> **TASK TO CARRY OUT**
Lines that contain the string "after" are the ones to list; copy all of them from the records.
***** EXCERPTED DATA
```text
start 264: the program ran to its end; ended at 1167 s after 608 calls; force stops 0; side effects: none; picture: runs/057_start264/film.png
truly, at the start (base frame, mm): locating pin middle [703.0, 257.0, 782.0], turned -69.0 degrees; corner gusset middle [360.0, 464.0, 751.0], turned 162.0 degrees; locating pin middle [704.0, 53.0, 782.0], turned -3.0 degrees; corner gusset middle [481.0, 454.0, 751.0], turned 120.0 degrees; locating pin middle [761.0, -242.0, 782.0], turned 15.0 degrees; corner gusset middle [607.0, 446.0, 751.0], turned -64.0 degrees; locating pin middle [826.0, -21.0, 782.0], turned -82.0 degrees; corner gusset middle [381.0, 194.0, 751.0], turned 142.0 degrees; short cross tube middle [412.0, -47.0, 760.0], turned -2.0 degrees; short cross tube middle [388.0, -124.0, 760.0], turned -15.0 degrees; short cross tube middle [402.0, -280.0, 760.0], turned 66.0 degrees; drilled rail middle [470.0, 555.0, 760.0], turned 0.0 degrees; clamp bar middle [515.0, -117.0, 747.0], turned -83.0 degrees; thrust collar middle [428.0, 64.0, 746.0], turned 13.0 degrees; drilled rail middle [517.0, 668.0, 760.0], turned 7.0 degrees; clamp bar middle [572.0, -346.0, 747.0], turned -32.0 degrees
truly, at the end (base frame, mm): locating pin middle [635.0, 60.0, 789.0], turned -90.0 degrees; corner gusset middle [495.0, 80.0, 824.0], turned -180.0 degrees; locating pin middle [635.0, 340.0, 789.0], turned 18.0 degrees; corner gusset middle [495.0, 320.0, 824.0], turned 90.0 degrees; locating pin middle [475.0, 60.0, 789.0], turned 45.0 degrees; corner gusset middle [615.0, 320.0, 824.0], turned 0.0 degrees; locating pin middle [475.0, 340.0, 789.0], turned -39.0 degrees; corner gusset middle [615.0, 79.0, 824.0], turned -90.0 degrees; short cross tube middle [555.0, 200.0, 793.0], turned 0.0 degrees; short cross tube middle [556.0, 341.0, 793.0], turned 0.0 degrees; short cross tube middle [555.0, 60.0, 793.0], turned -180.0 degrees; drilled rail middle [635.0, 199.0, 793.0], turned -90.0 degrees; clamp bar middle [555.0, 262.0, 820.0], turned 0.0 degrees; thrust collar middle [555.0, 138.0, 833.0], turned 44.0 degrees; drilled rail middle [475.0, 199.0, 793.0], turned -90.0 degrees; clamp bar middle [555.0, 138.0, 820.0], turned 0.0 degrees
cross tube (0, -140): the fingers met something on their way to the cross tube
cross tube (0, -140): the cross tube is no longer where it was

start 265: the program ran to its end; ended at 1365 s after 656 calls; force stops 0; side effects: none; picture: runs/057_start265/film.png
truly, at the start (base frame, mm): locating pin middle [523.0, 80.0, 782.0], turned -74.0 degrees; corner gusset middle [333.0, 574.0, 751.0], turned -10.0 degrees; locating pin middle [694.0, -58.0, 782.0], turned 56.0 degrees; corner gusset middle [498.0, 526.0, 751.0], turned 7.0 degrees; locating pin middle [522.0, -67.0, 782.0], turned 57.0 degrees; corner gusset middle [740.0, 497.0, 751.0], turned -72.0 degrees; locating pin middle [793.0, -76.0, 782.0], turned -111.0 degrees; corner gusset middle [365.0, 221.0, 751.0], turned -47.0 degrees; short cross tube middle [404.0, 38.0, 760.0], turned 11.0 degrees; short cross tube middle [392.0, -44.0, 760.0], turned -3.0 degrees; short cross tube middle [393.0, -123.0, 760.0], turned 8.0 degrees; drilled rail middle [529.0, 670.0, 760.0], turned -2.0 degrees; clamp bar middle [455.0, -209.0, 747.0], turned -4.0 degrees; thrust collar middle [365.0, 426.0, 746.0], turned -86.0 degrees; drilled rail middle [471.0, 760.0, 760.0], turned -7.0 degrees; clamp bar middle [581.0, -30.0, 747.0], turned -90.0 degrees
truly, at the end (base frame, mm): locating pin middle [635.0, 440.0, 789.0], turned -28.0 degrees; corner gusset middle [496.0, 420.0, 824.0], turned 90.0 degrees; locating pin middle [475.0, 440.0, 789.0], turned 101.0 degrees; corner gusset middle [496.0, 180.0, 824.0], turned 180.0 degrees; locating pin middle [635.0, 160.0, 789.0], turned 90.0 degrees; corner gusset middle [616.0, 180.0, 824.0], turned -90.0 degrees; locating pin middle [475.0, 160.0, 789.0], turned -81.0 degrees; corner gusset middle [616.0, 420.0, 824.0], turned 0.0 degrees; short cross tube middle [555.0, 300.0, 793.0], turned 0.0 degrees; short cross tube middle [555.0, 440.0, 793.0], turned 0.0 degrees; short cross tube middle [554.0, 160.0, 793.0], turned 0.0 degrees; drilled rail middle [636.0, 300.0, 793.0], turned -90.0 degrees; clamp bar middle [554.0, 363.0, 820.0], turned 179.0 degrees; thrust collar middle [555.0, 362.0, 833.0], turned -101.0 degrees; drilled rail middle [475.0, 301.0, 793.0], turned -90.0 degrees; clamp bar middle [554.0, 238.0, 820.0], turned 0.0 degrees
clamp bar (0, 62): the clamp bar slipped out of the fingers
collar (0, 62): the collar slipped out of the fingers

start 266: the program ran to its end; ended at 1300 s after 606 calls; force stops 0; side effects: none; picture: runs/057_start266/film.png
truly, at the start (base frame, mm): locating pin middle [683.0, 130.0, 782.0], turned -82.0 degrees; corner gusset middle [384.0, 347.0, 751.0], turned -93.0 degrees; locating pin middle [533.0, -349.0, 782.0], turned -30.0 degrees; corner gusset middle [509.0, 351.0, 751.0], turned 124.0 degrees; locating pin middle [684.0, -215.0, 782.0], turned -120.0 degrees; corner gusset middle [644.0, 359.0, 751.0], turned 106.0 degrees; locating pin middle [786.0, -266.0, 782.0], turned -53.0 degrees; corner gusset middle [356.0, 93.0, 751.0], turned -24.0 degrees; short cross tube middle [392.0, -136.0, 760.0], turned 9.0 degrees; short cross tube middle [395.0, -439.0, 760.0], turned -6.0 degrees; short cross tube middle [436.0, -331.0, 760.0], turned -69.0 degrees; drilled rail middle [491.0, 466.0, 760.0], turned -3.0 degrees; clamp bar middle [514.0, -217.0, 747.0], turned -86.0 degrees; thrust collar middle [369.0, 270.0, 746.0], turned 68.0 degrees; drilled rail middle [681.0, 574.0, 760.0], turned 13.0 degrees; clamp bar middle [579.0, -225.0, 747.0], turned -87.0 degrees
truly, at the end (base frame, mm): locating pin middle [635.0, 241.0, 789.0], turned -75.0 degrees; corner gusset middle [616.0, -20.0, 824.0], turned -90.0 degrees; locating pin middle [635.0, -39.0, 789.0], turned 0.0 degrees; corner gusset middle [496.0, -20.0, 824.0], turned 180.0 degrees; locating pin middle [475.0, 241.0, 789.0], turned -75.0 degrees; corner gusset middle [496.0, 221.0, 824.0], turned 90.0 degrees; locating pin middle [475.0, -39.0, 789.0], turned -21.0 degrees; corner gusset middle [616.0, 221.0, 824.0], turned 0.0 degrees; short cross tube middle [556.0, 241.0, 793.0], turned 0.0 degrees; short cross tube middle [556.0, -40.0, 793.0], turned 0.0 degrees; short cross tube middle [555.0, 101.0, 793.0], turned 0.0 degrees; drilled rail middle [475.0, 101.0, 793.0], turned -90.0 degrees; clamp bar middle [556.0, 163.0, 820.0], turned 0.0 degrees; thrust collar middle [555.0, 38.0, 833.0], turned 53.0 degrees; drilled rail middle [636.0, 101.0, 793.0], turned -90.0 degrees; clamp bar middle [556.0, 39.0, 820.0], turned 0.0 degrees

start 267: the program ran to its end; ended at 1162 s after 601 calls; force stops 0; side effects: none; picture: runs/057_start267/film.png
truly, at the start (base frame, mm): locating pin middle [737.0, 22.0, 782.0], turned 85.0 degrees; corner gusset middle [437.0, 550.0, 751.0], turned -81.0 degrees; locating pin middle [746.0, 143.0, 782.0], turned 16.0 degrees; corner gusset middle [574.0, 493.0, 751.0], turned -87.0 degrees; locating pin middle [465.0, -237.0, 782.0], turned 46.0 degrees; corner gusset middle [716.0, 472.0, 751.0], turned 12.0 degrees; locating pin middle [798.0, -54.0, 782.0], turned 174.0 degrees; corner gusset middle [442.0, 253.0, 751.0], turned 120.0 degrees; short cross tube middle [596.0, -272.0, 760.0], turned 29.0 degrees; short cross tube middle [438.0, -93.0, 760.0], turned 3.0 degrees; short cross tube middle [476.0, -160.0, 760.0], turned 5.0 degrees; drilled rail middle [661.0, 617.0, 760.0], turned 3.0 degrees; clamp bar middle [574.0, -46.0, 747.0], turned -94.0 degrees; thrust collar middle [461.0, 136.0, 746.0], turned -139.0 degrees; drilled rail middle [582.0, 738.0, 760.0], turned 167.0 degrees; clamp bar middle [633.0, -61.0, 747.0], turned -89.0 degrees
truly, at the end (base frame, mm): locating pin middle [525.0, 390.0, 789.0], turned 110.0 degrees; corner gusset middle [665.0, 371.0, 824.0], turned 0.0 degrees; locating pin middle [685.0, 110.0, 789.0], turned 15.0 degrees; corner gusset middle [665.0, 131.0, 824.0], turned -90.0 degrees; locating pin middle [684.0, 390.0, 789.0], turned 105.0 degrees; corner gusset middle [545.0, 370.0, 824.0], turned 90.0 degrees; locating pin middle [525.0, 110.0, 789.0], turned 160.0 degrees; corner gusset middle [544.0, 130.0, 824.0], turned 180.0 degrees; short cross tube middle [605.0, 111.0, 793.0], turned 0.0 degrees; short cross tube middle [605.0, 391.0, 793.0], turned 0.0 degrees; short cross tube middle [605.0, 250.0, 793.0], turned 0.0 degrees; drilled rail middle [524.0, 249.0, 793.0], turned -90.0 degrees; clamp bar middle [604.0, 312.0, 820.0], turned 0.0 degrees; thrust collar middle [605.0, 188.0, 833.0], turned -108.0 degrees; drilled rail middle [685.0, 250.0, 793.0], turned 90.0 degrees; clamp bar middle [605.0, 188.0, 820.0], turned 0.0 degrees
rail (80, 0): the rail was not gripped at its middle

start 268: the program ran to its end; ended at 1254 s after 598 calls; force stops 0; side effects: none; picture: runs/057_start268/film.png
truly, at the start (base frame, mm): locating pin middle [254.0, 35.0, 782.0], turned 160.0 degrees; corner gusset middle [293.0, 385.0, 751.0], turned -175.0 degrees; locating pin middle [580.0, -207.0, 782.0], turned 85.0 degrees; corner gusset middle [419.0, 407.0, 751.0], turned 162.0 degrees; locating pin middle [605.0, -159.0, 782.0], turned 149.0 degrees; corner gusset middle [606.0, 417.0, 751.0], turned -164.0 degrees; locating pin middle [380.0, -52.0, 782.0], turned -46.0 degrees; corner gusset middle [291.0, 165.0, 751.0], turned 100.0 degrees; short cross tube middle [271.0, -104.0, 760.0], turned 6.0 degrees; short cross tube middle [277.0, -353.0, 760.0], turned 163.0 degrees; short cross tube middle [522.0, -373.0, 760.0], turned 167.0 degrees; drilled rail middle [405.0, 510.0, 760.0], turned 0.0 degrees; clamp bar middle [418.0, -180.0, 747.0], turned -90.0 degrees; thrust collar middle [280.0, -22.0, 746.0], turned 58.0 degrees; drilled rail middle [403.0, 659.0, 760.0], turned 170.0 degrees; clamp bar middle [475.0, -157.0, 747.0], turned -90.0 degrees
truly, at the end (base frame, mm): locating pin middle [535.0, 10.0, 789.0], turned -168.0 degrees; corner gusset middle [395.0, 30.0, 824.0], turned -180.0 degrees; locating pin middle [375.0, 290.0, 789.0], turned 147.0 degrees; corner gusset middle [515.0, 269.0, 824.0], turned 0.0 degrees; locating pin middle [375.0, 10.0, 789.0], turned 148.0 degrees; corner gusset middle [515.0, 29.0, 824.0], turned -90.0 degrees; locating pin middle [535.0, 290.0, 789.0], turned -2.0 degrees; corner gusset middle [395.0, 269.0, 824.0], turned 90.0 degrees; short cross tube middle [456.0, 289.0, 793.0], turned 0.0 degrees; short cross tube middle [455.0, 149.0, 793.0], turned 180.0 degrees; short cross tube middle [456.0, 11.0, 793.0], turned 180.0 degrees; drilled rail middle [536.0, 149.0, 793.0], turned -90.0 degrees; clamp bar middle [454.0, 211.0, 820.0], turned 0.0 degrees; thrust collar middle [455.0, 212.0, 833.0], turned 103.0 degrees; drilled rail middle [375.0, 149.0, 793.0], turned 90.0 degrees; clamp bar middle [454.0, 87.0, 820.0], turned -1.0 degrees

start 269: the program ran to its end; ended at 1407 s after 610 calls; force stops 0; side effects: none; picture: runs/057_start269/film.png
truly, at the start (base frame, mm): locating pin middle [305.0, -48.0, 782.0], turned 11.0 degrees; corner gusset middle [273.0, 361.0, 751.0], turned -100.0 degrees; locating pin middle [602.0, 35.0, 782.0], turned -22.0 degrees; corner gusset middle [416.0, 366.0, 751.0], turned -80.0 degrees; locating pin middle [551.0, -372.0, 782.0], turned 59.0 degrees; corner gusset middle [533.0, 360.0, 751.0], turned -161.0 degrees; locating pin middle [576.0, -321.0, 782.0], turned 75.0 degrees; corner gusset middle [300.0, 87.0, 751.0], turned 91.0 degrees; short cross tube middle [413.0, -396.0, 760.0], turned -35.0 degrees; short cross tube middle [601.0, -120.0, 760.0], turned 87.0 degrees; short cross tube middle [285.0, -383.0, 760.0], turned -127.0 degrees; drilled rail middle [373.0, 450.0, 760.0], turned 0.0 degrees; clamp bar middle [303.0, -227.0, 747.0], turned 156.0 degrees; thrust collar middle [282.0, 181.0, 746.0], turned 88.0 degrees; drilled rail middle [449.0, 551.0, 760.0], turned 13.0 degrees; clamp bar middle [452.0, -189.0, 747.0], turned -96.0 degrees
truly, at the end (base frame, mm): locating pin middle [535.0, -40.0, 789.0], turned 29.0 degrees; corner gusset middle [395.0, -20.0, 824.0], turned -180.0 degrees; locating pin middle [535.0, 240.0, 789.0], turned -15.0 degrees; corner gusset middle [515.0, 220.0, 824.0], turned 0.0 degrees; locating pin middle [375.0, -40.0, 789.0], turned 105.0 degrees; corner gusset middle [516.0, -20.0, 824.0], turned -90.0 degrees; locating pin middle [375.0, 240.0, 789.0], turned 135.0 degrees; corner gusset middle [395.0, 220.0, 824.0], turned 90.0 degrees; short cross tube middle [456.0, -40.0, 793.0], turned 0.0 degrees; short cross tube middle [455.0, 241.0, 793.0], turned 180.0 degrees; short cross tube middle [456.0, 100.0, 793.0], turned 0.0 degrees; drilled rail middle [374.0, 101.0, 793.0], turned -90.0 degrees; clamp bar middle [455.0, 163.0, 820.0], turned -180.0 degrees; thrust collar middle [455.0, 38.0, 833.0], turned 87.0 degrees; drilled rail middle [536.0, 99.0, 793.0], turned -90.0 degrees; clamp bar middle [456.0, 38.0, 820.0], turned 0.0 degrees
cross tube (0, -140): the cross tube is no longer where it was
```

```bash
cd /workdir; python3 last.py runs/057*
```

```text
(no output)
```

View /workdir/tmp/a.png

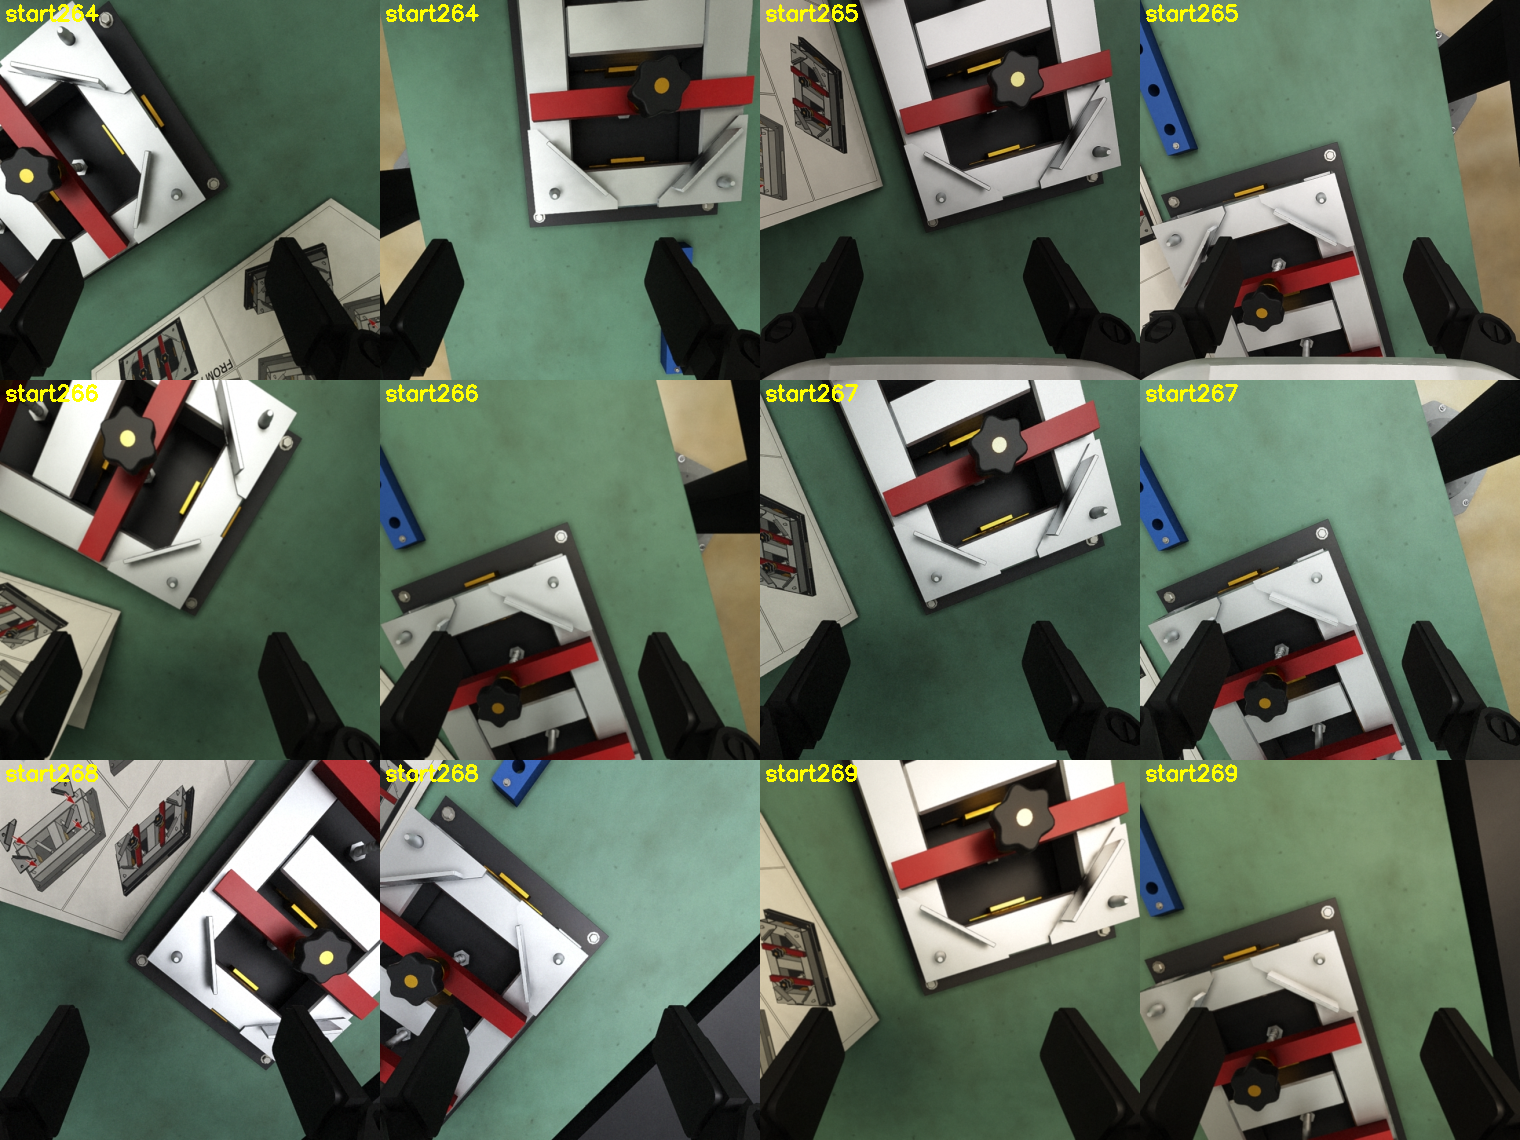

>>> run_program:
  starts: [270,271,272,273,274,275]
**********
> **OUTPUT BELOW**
start 264: the program ran to its end; ended at 1167 s after 608 calls; force stops 0; side effects: none; picture: runs/057_start264/film.png
start 265: the program ran to its end; ended at 1365 s after 656 calls; force stops 0; side effects: none; picture: runs/057_start265/film.png
start 266: the program ran to its end; ended at 1300 s after 606 calls; force stops 0; side effects: none; picture: runs/057_start266/film.png
start 267: the program ran to its end; ended at 1162 s after 601 calls; force stops 0; side effects: none; picture: runs/057_start267/film.png
start 268: the program ran to its end; ended at 1254 s after 598 calls; force stops 0; side effects: none; picture: runs/057_start268/film.png
start 269: the program ran to its end; ended at 1407 s after 610 calls; force stops 0; side effects: none; picture: runs/057_start269/film.png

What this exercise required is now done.